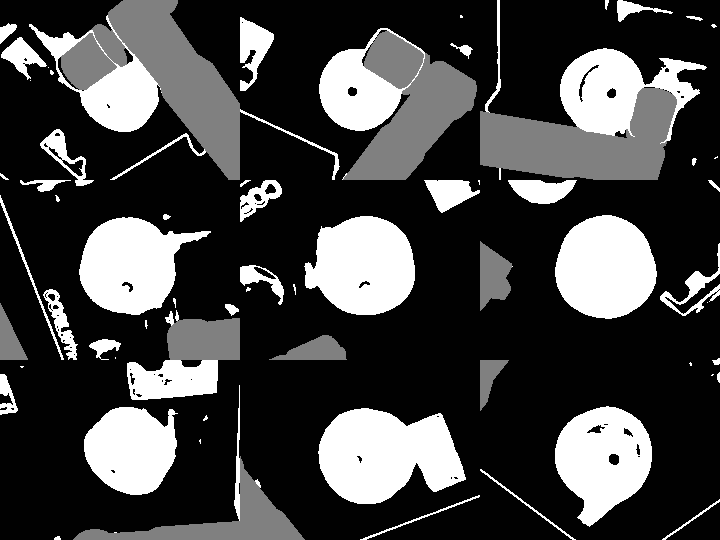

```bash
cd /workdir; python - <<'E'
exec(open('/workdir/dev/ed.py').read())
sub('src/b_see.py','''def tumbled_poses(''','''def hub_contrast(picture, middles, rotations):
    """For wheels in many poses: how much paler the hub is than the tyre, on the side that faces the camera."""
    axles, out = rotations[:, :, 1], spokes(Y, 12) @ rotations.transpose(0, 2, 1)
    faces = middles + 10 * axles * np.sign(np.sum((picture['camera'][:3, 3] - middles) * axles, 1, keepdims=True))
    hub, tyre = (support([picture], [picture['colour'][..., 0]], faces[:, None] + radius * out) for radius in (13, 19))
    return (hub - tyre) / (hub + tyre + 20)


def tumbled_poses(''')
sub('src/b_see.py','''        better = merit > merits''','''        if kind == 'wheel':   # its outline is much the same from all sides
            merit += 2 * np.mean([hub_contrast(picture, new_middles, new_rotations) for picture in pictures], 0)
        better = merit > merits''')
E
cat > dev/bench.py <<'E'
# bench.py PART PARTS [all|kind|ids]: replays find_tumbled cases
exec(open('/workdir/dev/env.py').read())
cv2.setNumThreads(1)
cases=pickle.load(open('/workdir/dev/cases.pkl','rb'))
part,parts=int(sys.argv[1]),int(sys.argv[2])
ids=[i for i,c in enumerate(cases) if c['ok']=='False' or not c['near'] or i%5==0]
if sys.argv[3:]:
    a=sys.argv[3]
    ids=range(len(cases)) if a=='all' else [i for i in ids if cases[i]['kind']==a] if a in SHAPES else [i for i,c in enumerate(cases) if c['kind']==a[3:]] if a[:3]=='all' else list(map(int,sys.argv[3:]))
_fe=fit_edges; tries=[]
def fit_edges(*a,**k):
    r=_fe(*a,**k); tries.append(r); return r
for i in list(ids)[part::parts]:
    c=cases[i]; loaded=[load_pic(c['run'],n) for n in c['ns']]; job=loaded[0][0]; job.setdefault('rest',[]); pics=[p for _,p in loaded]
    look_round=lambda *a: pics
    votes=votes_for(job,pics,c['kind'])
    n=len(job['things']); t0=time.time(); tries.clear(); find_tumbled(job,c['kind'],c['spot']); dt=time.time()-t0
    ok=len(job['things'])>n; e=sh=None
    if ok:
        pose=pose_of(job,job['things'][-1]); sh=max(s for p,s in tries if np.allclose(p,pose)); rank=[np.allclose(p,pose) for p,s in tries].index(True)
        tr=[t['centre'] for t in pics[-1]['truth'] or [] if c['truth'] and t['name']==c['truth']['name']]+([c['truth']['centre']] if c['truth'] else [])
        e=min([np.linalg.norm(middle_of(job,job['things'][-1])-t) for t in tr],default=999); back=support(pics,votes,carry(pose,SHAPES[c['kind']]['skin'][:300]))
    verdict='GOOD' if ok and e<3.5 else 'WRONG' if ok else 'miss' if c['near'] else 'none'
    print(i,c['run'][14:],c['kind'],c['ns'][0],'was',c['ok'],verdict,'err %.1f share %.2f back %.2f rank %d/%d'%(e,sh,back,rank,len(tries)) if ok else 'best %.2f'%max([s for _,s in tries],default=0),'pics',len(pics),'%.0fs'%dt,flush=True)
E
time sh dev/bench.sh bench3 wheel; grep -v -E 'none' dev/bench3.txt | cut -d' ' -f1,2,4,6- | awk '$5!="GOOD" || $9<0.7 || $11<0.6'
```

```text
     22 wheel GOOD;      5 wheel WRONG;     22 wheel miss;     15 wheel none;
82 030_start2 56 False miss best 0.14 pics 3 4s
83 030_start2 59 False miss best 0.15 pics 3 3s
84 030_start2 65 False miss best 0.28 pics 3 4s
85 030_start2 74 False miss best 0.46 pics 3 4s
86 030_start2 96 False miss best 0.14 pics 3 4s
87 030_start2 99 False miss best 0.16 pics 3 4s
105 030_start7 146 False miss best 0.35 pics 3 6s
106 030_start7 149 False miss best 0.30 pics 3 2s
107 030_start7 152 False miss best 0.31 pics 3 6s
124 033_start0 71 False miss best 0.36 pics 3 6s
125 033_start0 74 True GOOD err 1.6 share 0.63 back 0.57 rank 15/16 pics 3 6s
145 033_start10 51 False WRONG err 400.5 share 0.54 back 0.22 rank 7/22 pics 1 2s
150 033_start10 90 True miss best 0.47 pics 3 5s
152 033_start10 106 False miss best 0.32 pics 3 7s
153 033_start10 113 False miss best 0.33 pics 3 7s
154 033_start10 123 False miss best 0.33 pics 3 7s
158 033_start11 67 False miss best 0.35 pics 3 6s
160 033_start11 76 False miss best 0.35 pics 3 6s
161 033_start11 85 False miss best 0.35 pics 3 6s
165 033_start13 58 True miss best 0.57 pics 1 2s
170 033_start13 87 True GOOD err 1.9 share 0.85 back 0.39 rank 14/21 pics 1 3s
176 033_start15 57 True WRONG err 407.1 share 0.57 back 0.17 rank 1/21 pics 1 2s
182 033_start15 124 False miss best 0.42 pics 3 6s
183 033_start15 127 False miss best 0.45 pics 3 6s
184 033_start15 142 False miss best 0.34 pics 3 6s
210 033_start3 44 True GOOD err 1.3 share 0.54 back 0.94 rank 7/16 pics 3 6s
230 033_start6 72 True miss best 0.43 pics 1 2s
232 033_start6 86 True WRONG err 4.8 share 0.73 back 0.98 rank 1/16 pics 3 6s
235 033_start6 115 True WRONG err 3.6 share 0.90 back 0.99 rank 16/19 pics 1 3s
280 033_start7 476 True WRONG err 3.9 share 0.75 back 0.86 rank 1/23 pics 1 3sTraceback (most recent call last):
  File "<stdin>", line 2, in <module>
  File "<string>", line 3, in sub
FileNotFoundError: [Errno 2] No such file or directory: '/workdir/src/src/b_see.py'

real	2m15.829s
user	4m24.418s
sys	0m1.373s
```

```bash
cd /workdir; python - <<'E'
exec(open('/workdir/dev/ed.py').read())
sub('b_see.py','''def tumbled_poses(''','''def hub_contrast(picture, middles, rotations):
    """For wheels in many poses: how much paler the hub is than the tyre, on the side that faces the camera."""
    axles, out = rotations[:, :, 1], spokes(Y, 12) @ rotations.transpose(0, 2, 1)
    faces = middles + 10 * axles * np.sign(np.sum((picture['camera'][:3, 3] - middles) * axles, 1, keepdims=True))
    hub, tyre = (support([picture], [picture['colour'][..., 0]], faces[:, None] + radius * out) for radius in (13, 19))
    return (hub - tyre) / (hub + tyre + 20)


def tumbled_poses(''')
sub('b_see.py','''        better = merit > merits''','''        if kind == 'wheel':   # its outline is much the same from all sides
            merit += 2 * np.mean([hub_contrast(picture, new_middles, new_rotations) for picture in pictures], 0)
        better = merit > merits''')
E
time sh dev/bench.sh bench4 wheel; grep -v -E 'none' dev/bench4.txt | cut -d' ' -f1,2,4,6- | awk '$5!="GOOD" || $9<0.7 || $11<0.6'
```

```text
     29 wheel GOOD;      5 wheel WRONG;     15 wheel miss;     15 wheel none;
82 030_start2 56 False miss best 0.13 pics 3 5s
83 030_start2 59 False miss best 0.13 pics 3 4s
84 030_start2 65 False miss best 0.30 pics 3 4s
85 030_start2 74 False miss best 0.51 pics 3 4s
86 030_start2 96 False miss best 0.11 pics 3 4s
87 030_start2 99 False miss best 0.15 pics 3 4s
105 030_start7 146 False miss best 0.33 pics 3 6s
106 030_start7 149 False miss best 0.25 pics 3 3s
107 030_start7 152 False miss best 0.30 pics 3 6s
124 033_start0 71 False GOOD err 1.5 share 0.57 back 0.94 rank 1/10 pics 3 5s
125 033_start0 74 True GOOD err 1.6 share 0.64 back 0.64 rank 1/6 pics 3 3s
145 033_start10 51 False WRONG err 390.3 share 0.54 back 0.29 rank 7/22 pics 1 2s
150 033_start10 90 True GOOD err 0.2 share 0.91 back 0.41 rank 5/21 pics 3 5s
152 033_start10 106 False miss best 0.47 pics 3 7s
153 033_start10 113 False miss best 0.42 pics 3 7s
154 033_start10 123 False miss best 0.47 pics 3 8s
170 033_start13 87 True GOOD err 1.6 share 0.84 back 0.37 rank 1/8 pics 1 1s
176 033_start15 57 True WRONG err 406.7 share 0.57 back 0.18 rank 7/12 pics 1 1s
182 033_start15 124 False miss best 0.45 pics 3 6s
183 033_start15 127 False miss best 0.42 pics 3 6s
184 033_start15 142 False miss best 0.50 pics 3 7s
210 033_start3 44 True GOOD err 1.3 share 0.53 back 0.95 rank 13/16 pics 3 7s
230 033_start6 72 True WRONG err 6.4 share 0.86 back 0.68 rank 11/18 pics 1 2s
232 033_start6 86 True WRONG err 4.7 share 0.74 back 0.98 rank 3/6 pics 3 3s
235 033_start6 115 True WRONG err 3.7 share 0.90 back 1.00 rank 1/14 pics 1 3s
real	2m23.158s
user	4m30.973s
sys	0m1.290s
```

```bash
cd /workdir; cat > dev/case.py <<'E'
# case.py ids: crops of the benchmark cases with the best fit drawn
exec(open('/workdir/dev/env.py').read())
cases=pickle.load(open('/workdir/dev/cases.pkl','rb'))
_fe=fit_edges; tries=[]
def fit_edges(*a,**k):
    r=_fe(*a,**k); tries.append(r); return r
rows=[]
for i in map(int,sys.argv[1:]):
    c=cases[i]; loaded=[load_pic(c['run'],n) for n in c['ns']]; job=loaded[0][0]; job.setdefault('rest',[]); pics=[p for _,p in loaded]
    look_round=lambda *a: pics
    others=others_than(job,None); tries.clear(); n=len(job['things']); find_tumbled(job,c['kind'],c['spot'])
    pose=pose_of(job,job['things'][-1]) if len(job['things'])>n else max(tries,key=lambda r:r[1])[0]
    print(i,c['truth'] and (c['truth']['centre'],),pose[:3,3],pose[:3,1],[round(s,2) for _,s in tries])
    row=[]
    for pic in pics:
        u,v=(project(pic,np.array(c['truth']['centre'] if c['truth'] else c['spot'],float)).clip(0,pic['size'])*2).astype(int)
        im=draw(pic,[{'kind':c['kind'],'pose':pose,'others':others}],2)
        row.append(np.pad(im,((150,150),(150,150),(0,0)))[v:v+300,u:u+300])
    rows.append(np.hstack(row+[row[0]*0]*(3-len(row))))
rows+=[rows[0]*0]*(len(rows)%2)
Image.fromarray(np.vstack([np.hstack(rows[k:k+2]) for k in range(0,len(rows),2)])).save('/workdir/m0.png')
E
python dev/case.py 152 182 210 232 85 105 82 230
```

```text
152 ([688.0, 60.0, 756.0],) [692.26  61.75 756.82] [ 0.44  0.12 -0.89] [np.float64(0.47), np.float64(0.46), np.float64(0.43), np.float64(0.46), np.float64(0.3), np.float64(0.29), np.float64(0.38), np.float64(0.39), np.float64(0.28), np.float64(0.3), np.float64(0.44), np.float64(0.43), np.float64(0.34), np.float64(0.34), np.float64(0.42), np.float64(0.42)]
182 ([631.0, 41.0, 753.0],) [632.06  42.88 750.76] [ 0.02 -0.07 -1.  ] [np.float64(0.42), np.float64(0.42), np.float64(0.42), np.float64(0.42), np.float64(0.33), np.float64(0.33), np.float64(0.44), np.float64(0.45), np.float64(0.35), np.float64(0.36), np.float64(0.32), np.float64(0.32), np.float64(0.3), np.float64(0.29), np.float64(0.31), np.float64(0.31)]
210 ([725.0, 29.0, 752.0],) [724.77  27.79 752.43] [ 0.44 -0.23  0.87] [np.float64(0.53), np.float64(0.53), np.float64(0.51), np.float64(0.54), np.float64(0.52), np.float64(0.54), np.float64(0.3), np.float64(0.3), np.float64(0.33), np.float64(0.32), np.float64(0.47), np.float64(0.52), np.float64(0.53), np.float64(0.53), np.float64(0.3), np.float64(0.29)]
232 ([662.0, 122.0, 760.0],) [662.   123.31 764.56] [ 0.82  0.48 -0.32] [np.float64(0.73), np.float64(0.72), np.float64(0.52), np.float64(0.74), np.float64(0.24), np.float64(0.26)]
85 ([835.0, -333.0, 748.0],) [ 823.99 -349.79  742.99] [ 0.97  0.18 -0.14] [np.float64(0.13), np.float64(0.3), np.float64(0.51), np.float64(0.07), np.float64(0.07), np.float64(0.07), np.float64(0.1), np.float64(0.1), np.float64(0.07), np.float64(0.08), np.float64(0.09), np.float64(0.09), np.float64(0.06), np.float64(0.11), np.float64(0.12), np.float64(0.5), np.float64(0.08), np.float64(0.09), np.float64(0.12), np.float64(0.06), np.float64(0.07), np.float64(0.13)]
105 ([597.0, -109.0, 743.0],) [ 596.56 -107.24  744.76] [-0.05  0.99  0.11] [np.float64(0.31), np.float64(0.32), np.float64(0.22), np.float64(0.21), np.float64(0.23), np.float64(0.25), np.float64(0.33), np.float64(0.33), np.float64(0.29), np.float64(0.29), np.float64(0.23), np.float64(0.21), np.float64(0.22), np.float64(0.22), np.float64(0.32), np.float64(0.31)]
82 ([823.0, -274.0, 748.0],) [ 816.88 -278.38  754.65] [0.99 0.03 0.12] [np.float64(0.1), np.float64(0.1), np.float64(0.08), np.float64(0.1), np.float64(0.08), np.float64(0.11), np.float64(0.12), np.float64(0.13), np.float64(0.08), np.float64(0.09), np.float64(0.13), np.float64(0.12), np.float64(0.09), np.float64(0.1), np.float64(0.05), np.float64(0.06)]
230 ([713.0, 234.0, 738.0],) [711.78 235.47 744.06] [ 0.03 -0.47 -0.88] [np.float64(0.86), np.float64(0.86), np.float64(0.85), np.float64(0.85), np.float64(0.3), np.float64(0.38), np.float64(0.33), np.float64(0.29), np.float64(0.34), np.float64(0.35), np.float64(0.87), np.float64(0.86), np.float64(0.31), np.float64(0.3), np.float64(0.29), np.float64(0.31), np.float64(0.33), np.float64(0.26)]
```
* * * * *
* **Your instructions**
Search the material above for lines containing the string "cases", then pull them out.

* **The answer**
# bench.py PART PARTS [all|kind|ids]: replays find_tumbled cases
cases=pickle.load(open('/workdir/dev/cases.pkl','rb'))
ids=[i for i,c in enumerate(cases) if c['ok']=='False' or not c['near'] or i%5==0]
    ids=range(len(cases)) if a=='all' else [i for i in ids if cases[i]['kind']==a] if a in SHAPES else [i for i,c in enumerate(cases) if c['kind']==a[3:]] if a[:3]=='all' else list(map(int,sys.argv[3:]))
    c=cases[i]; loaded=[load_pic(c['run'],n) for n in c['ns']]; job=loaded[0][0]; job.setdefault('rest',[]); pics=[p for _,p in loaded]
# case.py ids: crops of the benchmark cases with the best fit drawn
cases=pickle.load(open('/workdir/dev/cases.pkl','rb'))
    c=cases[i]; loaded=[load_pic(c['run'],n) for n in c['ns']]; job=loaded[0][0]; job.setdefault('rest',[]); pics=[p for _,p in loaded]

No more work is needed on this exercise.